Это одно из самых темных и необъяснимых скандальных дел последних лет, которое однажды приведет к ужасным разоблачениям. Если не ошибаюсь, то здесь пересеклись совершенно разные намерения путчистов. Старый Гугенберг[28] за несколько дней до этого говорил в казино киносту-дии УФА об «ожидаемых событиях», которые «скоро позволят УФА выпускать свободную, не обремененную цензурой продукцию», а Папен в Марбургской речи, подготовленной для него помощником Юнгом[29], создавал впечатление, будто он, как ловкий Одиссей, готов, раскаявшись, вернуться в лагерь консервативного центра. Юнг, которого я всегда считал евреем и который скорее из честолюбия стал одержимым политическим махинатором, заплатил за эту речь жизнью, а его Господин и Владыка Папен, заслуживающий повешения уже только за свою невероятную глупость, укрылся под сильным крылом старого Гинденбурга. Я же надеюсь, что человек, который занят сейчас подрывом Австрии и который находит себе применение везде, где политика растворяется в мелких интригах (Бисмарк называл это «ежедневной грязной работой»)… я надеюсь, что он не избежит своей участи. Тот, кто за внешним обликом джентльмена скрывает самолюбие и уверенность ротвейлера и кто высокую политику представляет себе как цепь интриг и конокрадства, при всей своей хитрости глуп, как печная труба, — дурь и бесстыдство, которое, конечно, может быть в паре с хитростью, ни в коем случае не является оправданием, а скорее пороком. Но вернемся к делу Рёма: похоже, что великий Маниту во время наступления апачей на Висзее собственноручно казнил некоторых противников. С другой стороны, я слышал, что одна из жертв — вроде бы Хайнес[30] — ревел от ярости и оборонялся с пистолетом в руке, преследуя Гитлера, удирающего по лестнице господина и учителя, пока тот не улизнул, захлопнув за собой обитую железом дверь в подвал. Для молодого государства неплохое начало в гамлетовском стиле — вступление, обещающее все что угодно в будущем.

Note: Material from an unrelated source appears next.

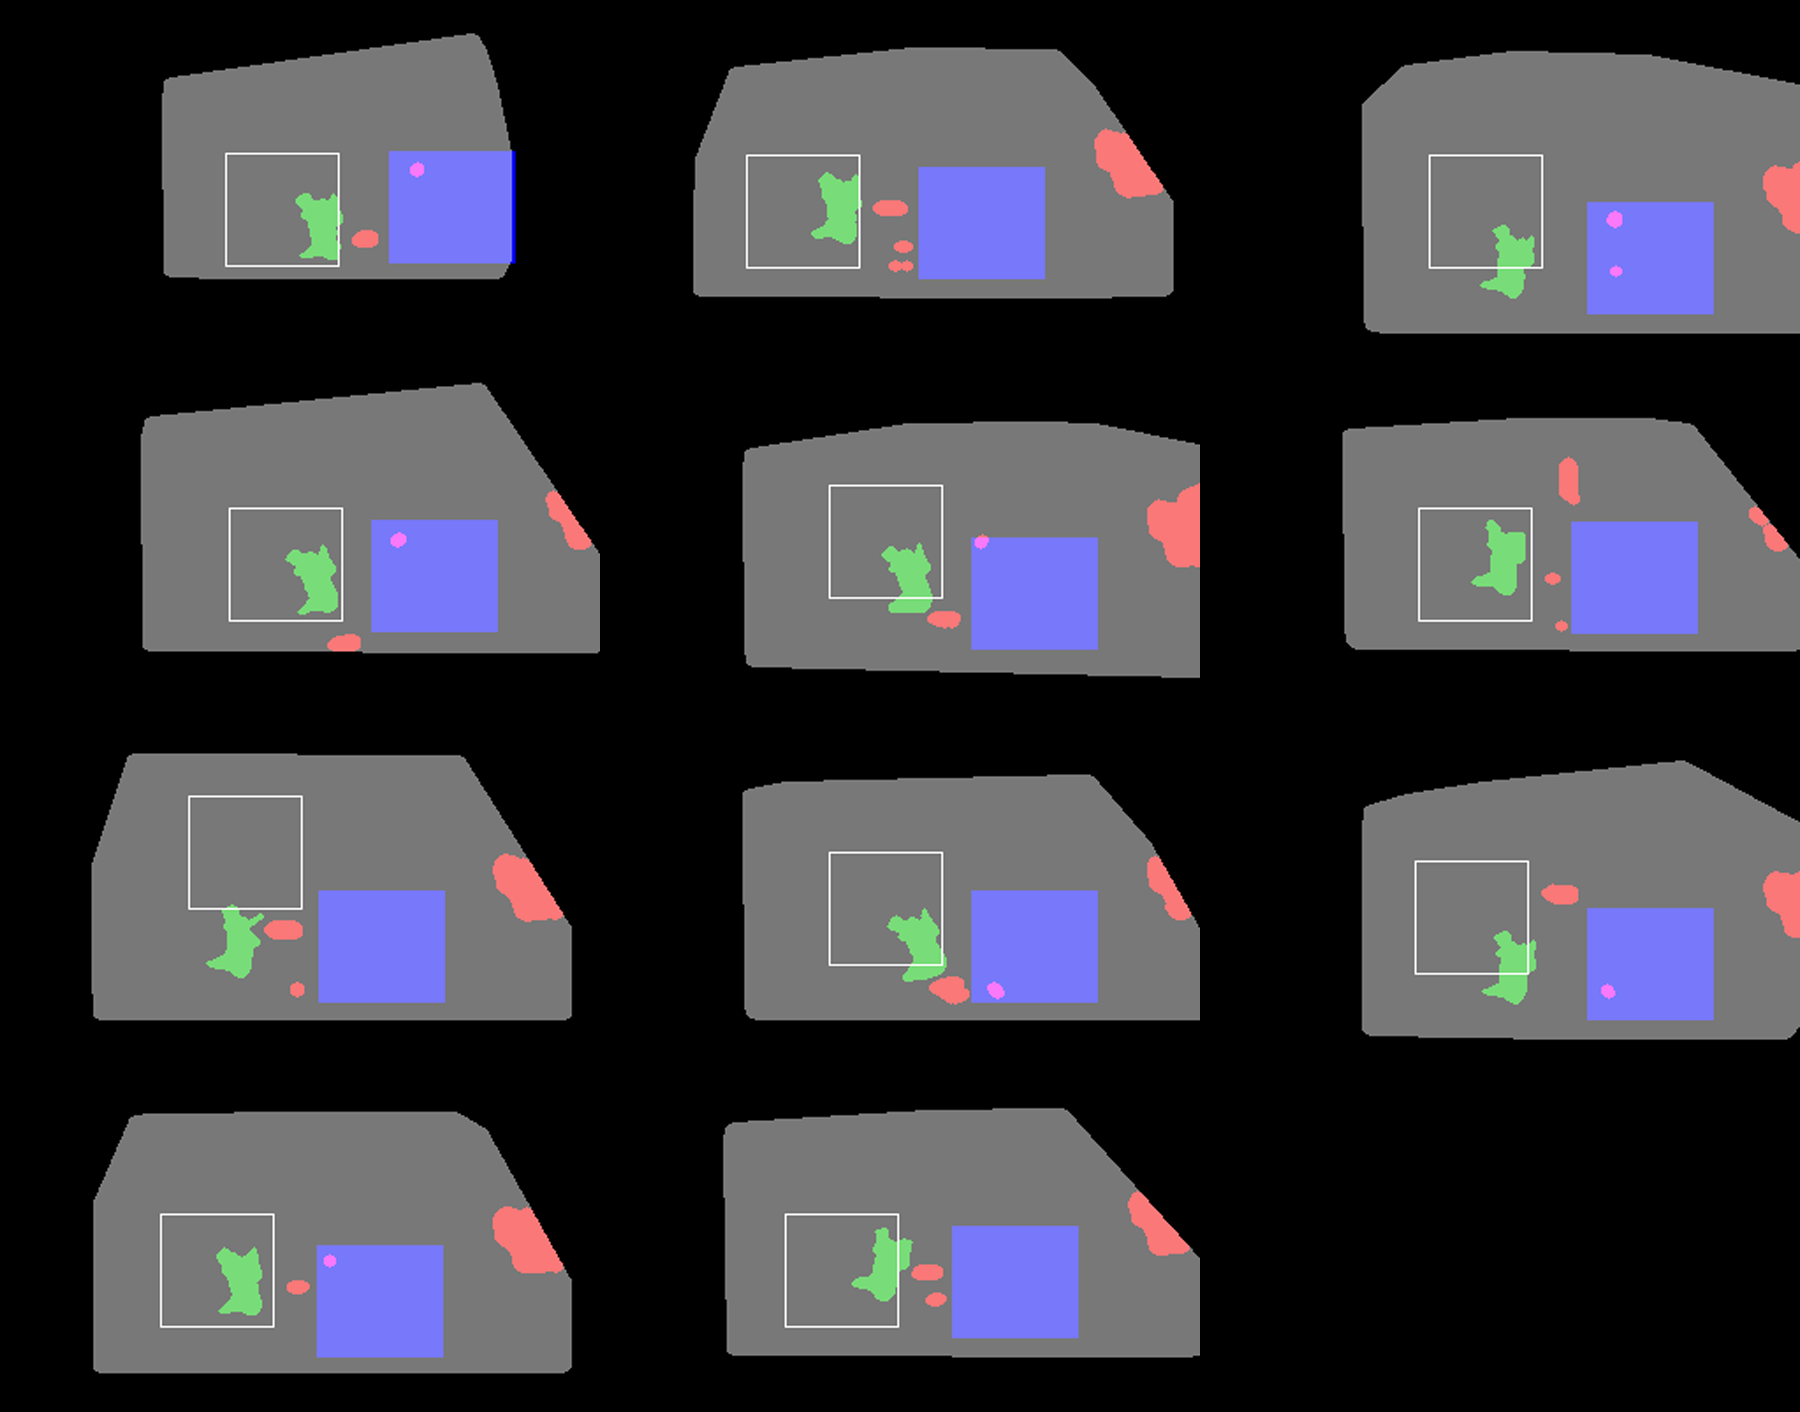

А пока, работая над книгой[31] о мюнстерском анабаптистском режиме, я с глубоким потрясением читаю средневековые тексты об этой подлинно немецкой ереси, которая во всех без исключения… даже самых нелепых деталях явилась предтечей того, что мы переживаем сейчас. Как и Германия сегодня, город-государство Мюнстер на долгие годы полностью отделяет себя от цивилизованного мира, как и нацистская Германия, он долгое время добивается успеха за успехом и кажется непобедимым, чтобы наконец пасть совершенно неожиданно и, так сказать, из-за сущего пустяка…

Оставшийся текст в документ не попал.